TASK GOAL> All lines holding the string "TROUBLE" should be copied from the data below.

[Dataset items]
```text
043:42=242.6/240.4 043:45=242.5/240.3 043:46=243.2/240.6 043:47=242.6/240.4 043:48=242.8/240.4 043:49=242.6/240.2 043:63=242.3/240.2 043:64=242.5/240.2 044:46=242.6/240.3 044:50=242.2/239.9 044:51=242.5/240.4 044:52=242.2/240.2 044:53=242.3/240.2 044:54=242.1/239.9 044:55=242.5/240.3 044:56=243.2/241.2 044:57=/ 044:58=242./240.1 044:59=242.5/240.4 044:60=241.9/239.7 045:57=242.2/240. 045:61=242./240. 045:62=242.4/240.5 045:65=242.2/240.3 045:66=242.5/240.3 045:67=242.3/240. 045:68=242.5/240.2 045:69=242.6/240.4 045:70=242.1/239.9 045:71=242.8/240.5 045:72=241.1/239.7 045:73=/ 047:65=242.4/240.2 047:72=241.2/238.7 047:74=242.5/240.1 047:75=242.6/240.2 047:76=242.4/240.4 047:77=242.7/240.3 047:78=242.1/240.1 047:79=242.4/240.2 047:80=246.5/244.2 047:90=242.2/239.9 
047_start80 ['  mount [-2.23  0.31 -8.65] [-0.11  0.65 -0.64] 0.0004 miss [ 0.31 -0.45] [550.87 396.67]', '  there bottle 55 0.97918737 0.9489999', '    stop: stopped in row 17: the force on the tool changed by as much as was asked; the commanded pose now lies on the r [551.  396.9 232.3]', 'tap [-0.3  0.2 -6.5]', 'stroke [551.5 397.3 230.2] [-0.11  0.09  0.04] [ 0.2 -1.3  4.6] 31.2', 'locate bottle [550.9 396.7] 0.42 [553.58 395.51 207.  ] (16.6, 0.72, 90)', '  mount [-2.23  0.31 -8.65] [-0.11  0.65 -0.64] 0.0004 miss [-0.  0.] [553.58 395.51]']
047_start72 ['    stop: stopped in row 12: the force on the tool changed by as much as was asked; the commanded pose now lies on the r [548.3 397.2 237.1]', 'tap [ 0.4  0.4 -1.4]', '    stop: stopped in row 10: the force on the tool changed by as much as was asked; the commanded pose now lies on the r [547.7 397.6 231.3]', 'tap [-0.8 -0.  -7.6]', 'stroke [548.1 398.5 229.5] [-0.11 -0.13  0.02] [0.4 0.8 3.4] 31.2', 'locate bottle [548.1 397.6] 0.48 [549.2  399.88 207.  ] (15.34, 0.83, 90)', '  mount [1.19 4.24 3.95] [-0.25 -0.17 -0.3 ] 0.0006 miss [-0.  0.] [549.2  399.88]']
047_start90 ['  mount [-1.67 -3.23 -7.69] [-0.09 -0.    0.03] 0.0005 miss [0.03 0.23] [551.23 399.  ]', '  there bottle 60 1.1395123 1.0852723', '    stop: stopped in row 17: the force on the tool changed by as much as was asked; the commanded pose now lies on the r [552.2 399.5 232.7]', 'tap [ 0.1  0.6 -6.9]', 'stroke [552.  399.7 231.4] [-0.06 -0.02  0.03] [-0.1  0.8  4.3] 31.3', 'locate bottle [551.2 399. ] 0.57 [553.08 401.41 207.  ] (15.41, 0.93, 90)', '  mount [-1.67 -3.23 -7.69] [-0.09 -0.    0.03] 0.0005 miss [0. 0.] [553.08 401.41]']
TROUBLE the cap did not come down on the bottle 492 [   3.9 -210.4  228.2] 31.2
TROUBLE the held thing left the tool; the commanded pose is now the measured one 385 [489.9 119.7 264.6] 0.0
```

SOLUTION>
TROUBLE the cap did not come down on the bottle 492 [   3.9 -210.4  228.2] 31.2
TROUBLE the held thing left the tool; the commanded pose is now the measured one 385 [489.9 119.7 264.6] 0.0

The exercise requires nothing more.